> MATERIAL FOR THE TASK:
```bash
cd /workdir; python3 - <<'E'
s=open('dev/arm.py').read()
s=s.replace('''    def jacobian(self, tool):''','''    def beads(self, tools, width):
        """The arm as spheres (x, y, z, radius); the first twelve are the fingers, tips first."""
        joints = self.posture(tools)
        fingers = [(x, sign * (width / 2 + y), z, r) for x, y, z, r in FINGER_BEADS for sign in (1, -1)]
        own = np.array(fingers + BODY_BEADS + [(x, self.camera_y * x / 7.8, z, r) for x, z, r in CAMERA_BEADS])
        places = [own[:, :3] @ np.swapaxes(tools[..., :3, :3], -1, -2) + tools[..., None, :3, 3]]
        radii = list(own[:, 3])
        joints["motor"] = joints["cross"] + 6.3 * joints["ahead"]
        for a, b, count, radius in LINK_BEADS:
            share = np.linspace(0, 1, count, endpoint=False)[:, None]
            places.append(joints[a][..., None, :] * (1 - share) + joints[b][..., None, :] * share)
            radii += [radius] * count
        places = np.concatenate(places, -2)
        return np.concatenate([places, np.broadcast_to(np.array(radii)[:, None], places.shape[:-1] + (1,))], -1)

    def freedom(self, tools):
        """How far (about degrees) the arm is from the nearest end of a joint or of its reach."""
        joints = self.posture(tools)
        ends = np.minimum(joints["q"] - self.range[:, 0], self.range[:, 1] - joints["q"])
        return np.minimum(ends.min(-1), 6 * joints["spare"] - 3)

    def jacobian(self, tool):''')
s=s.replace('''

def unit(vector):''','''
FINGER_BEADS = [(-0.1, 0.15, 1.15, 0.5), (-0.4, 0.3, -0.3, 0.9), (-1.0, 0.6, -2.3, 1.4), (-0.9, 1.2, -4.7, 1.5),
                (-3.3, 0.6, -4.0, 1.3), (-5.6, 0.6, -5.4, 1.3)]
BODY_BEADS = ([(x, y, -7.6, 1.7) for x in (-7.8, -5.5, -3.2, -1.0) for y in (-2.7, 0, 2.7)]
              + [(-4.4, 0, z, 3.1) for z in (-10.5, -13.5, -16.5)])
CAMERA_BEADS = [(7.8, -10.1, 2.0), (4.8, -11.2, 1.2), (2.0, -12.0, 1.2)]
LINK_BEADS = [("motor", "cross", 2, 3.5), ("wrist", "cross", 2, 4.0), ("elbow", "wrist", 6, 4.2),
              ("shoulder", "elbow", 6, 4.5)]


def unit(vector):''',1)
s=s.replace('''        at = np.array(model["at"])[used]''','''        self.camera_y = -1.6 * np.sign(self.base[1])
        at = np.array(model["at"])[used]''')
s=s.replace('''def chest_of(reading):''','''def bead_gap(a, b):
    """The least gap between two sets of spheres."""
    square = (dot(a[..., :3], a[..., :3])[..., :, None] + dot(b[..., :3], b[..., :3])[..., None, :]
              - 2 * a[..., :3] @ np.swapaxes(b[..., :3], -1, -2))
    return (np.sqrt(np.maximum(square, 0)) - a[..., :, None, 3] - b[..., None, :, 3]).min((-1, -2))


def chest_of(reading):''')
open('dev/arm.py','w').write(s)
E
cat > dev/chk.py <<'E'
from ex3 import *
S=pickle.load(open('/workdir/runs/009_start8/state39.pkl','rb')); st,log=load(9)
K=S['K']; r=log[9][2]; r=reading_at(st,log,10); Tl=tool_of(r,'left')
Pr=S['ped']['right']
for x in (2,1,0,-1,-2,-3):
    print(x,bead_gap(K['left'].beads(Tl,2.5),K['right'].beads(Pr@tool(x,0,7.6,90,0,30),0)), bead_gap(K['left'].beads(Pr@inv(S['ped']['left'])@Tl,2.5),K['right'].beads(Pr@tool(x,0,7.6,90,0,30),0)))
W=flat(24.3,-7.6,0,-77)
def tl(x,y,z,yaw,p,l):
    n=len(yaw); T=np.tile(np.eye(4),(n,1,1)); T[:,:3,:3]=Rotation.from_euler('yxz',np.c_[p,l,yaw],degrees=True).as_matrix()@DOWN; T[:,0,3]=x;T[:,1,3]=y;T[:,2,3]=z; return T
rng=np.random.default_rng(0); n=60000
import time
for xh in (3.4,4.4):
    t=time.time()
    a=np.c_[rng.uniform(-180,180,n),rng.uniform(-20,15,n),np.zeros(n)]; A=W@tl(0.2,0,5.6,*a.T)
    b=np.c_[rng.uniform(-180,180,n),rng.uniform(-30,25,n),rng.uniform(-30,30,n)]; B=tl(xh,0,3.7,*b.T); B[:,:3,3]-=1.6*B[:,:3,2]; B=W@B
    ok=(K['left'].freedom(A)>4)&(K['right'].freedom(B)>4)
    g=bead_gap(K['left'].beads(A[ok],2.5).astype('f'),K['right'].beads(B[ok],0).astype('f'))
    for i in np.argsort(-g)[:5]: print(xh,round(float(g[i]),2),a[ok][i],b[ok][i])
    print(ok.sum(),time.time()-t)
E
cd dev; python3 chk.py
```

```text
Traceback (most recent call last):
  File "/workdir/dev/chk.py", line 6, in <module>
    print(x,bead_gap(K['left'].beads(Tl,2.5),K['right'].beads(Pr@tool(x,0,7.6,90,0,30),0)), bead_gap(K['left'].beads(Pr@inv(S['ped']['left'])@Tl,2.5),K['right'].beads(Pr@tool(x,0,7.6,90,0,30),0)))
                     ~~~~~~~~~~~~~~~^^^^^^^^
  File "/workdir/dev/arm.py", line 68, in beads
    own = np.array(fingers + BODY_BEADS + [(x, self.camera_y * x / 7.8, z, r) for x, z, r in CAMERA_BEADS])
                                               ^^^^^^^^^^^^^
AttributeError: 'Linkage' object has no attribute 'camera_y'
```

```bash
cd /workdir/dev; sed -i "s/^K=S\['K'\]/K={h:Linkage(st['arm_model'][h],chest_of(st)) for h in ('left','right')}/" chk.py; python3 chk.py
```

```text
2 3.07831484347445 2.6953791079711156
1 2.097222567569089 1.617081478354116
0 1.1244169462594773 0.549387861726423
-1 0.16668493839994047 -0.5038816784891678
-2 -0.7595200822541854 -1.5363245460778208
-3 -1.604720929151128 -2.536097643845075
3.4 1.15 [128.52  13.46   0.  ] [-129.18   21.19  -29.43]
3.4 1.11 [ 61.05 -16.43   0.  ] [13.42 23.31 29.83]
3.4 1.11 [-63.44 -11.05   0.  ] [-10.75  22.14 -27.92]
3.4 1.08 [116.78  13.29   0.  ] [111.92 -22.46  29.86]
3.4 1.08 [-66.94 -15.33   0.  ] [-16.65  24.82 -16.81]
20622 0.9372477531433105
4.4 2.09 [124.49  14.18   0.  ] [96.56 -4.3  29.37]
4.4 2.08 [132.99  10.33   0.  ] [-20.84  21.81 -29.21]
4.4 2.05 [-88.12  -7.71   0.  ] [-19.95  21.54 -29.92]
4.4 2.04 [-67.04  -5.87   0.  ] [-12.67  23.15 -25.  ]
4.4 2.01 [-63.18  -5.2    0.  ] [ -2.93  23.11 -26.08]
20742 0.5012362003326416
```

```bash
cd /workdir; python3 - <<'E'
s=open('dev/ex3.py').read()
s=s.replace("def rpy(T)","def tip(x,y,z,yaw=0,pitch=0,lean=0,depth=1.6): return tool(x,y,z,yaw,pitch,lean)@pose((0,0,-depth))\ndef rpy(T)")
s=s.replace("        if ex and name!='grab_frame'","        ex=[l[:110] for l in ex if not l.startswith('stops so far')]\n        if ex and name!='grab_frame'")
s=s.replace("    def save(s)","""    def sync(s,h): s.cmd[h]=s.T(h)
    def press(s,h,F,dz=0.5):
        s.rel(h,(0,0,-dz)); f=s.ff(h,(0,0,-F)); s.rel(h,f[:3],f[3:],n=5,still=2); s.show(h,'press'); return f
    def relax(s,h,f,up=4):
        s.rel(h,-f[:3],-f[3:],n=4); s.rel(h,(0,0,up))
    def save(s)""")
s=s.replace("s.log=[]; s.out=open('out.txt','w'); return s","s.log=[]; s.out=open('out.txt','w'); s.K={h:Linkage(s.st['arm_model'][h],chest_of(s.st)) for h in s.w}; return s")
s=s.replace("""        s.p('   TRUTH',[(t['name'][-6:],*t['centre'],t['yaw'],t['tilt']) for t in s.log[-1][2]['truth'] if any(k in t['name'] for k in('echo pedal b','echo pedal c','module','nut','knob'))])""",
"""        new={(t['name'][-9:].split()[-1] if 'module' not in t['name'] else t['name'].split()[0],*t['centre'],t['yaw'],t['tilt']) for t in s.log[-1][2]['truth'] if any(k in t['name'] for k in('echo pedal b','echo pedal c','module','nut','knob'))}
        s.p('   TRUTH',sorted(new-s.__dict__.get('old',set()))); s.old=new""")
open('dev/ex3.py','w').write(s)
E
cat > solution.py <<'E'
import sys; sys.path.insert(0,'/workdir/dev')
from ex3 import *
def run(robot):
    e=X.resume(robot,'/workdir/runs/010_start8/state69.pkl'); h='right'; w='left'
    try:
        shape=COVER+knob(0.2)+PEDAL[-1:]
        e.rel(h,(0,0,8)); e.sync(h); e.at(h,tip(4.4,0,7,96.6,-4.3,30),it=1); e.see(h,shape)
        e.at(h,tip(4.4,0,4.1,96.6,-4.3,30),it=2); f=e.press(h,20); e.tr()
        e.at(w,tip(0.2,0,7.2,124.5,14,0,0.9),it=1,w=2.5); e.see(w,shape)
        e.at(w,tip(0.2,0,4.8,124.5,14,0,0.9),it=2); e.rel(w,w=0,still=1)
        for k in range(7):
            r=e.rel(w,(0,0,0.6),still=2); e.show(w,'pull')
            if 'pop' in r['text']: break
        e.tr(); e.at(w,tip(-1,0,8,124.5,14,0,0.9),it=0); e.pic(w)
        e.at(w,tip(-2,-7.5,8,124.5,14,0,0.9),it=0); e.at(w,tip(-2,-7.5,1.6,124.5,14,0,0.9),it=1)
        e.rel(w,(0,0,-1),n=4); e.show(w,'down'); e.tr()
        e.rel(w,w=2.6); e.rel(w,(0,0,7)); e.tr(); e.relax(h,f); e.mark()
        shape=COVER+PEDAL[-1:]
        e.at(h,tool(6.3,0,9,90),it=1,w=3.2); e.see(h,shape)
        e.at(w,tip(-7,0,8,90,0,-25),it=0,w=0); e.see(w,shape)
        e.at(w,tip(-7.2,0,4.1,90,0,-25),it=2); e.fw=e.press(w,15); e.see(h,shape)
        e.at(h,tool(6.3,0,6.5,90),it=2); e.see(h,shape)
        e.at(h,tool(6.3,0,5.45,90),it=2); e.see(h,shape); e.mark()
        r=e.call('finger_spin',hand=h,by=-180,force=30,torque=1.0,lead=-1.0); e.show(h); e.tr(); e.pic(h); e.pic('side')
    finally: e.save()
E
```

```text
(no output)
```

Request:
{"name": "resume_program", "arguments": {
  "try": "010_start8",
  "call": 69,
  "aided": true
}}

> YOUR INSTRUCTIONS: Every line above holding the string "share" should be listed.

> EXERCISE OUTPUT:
            share = np.linspace(0, 1, count, endpoint=False)[:, None]
            places.append(joints[a][..., None, :] * (1 - share) + joints[b][..., None, :] * share)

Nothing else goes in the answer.